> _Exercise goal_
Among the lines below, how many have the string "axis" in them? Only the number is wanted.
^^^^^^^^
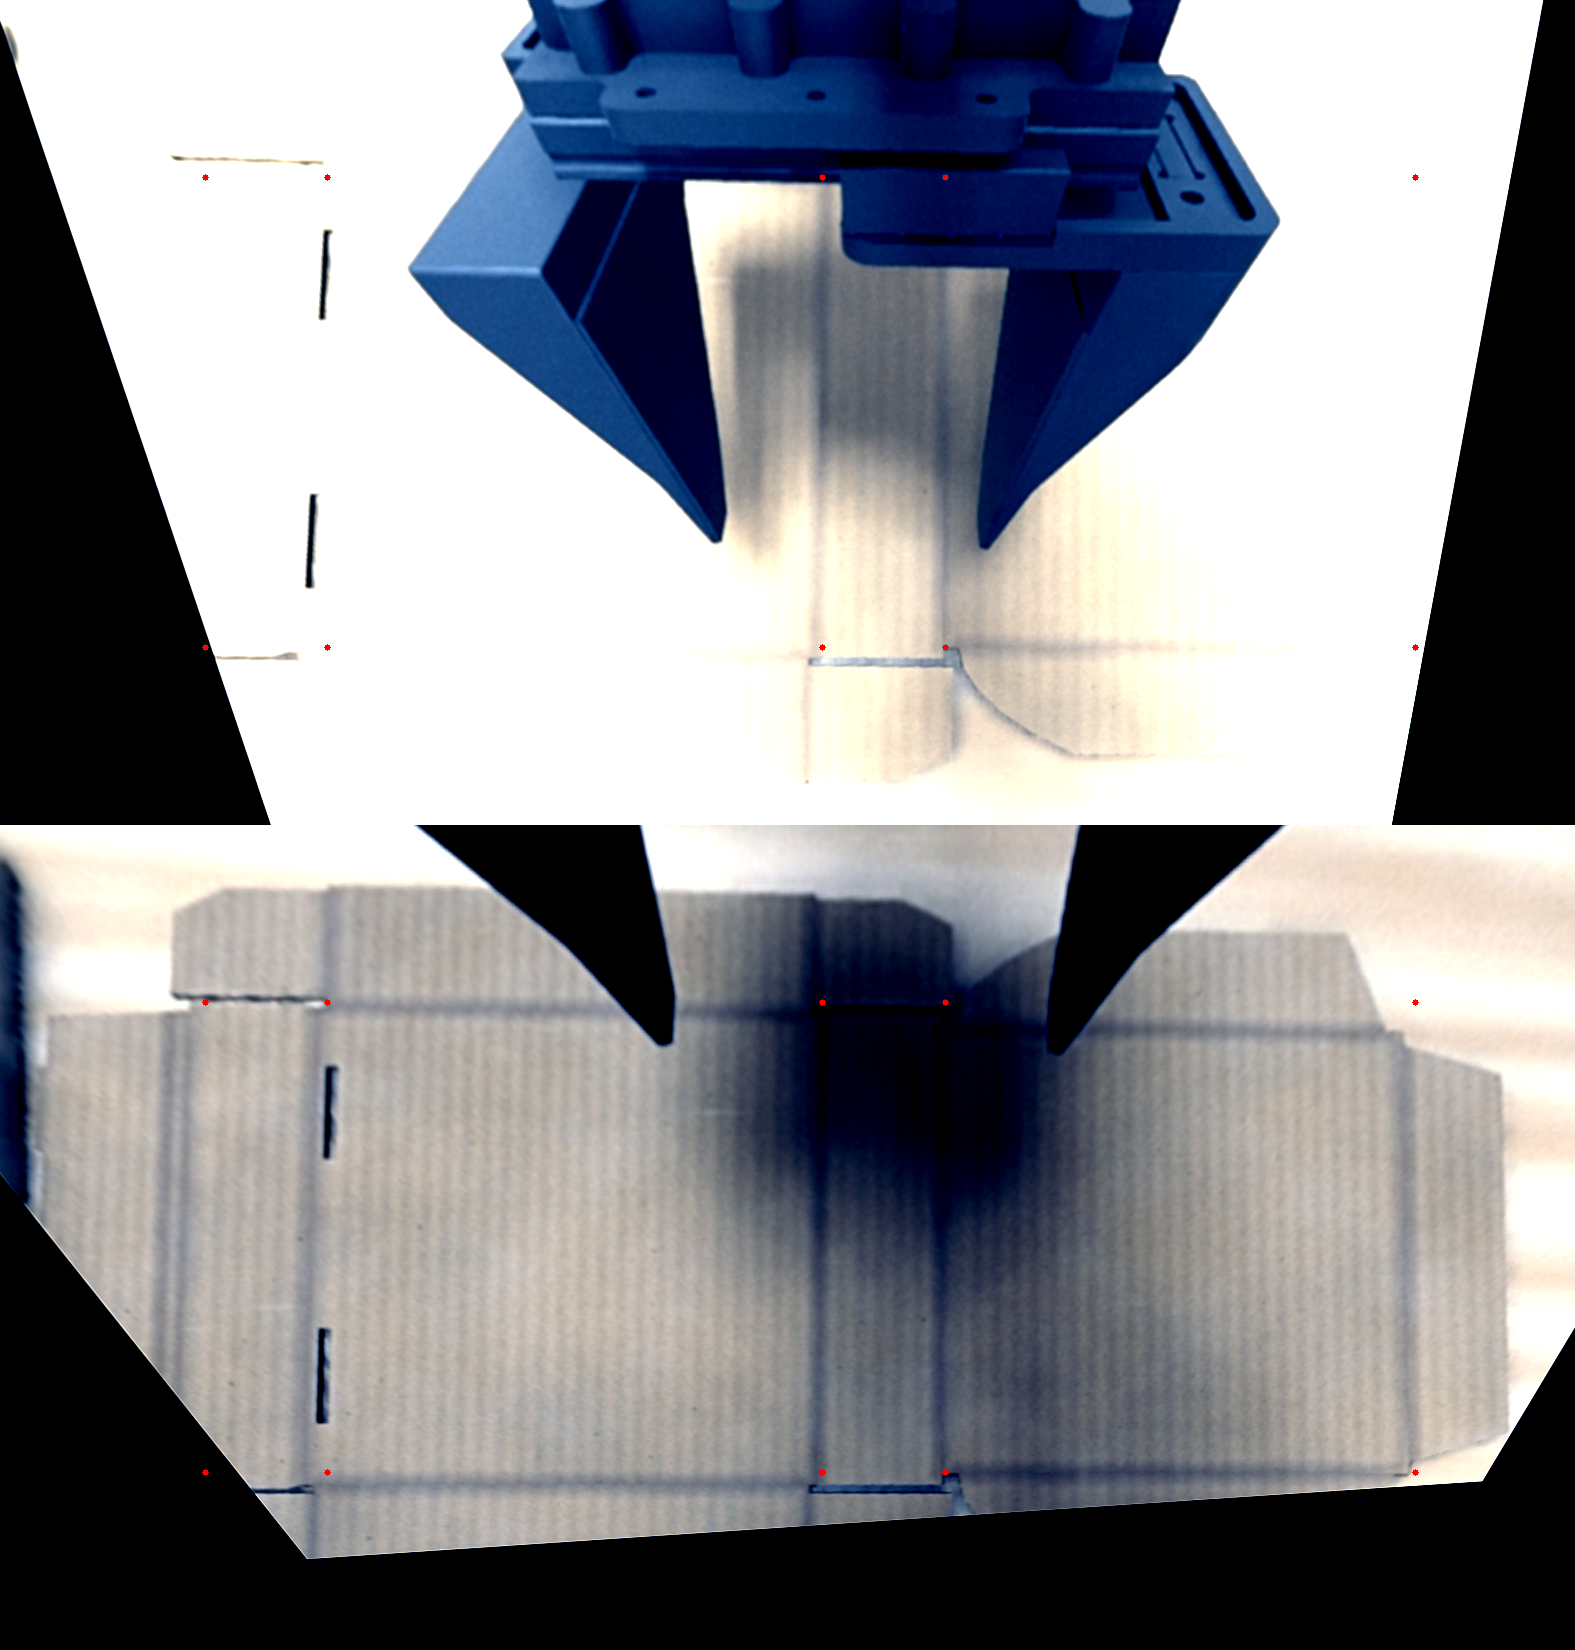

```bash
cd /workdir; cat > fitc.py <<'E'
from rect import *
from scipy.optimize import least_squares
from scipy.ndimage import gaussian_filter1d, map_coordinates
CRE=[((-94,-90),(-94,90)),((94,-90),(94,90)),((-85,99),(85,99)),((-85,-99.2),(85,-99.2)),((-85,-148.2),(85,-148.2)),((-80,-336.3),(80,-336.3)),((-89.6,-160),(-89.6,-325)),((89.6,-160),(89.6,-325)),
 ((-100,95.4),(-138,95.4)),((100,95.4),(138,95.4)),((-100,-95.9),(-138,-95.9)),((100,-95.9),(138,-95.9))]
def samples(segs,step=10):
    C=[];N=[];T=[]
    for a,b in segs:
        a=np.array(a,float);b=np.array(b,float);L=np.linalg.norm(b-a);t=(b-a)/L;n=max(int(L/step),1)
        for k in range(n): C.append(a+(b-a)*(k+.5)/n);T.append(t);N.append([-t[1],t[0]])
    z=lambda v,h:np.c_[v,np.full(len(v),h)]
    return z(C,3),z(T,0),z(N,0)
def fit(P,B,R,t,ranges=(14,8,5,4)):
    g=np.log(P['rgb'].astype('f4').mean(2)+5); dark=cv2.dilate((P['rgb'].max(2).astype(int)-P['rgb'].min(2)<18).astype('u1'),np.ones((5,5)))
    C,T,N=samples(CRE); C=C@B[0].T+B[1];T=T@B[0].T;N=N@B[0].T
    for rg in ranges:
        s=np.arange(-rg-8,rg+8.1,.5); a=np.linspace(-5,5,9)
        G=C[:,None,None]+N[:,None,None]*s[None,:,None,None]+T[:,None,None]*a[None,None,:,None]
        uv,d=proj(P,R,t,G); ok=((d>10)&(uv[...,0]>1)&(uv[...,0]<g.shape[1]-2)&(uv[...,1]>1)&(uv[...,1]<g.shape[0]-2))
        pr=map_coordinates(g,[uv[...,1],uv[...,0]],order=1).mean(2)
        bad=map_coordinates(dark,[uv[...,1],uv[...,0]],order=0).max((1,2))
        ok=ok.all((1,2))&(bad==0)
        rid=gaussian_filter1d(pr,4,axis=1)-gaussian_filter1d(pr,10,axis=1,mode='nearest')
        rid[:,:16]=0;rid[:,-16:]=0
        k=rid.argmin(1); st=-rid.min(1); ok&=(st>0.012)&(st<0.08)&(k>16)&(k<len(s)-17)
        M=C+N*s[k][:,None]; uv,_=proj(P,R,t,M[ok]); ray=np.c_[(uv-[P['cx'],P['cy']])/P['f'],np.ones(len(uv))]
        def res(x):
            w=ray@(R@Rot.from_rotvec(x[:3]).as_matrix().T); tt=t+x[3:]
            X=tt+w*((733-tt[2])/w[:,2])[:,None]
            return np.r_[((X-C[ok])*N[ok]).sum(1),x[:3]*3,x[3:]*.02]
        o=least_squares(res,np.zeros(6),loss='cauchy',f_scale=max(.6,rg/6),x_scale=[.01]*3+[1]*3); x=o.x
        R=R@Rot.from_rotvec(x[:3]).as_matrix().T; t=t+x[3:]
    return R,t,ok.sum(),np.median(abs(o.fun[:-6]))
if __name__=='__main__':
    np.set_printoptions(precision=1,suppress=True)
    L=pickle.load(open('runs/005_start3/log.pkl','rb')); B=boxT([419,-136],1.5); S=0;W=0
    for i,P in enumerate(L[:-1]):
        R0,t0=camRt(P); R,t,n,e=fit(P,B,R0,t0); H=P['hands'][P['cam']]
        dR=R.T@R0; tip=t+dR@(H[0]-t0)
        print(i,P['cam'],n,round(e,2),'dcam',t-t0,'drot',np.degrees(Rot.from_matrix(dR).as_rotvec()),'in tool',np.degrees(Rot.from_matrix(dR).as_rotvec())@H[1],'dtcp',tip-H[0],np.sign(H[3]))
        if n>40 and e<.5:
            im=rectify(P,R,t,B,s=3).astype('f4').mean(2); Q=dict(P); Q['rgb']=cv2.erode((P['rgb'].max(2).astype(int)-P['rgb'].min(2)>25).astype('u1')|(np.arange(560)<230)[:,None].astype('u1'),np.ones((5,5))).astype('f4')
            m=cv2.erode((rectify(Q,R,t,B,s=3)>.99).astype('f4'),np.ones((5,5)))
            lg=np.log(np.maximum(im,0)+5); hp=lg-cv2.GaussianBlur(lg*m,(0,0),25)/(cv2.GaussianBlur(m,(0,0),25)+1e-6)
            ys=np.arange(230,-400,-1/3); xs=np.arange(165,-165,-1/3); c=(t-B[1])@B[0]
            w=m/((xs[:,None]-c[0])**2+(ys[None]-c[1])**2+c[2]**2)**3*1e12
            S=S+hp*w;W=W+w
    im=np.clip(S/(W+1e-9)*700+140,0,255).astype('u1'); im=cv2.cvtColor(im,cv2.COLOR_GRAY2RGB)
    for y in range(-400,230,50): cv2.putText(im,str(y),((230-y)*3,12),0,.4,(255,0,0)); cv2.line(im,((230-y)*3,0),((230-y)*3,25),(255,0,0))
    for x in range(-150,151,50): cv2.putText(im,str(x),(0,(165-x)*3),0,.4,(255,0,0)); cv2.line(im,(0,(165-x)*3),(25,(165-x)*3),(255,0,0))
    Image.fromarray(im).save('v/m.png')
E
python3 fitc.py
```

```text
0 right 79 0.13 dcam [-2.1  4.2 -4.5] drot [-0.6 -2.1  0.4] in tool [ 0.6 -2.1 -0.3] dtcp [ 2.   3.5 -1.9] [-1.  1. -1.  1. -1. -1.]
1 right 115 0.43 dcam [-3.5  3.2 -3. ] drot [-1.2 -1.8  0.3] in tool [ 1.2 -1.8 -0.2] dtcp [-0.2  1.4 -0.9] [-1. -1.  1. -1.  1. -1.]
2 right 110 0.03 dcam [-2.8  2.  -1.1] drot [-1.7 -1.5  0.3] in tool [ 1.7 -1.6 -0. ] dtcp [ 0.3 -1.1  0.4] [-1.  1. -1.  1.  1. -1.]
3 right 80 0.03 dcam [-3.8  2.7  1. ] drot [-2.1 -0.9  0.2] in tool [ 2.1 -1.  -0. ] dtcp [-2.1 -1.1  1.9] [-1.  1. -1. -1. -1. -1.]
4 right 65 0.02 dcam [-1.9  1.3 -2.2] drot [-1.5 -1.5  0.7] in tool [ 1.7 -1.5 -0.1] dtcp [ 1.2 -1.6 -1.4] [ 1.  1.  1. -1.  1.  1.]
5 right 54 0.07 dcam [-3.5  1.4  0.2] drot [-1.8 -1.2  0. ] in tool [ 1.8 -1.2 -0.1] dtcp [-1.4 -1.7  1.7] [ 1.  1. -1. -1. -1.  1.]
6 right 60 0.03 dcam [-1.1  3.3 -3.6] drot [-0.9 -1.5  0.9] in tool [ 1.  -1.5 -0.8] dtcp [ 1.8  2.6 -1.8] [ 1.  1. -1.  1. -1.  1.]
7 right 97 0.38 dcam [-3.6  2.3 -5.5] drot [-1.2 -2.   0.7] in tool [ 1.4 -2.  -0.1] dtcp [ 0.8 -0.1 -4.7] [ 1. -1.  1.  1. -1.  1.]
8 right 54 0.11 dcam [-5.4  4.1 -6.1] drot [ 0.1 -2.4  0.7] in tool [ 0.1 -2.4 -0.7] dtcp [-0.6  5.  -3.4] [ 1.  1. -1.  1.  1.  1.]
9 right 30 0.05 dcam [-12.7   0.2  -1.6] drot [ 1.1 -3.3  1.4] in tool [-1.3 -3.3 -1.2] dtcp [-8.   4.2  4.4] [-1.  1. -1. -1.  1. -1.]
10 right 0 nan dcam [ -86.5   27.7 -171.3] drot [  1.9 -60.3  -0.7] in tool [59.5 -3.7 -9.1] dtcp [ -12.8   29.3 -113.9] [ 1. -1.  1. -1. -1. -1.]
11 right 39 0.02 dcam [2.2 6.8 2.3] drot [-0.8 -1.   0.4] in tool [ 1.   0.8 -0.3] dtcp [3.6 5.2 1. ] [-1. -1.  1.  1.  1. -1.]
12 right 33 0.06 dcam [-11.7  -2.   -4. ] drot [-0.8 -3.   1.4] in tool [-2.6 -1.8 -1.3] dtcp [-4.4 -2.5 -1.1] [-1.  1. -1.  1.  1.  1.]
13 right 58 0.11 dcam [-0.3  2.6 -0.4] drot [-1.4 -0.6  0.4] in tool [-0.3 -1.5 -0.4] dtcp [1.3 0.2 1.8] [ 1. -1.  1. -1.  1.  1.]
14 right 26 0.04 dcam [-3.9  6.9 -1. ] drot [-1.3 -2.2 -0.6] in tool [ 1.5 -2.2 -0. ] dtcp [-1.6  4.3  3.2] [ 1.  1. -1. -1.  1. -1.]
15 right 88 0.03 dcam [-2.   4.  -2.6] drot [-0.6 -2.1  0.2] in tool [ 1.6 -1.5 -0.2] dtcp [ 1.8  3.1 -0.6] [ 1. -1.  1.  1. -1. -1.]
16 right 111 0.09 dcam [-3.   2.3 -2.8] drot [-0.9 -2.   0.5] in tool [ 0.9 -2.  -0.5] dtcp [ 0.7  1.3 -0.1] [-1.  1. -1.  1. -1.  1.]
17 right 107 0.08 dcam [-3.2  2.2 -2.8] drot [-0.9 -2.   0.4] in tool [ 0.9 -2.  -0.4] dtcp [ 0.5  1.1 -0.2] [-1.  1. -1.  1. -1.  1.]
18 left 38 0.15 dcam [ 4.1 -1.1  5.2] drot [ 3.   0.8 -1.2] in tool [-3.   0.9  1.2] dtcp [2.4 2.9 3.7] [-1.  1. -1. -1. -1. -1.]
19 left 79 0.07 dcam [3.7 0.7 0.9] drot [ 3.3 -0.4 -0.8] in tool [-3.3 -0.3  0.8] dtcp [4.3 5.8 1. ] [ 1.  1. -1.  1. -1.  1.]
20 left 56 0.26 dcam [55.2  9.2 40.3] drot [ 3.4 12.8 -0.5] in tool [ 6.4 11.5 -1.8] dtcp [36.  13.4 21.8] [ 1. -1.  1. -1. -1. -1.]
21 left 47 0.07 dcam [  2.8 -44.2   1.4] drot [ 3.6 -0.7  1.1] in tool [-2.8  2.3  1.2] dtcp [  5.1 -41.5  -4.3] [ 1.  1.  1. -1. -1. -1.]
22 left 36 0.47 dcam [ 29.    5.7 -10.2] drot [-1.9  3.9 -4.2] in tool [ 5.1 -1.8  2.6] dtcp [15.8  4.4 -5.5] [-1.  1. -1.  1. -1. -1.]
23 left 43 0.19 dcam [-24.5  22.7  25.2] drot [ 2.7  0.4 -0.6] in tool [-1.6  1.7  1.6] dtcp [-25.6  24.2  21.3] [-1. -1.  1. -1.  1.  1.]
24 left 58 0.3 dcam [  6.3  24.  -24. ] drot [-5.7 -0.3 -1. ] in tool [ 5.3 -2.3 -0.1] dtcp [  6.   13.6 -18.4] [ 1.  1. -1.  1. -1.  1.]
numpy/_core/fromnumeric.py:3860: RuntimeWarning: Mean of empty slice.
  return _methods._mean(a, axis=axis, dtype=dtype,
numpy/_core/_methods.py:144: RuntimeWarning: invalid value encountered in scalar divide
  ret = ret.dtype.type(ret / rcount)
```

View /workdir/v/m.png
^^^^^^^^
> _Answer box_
2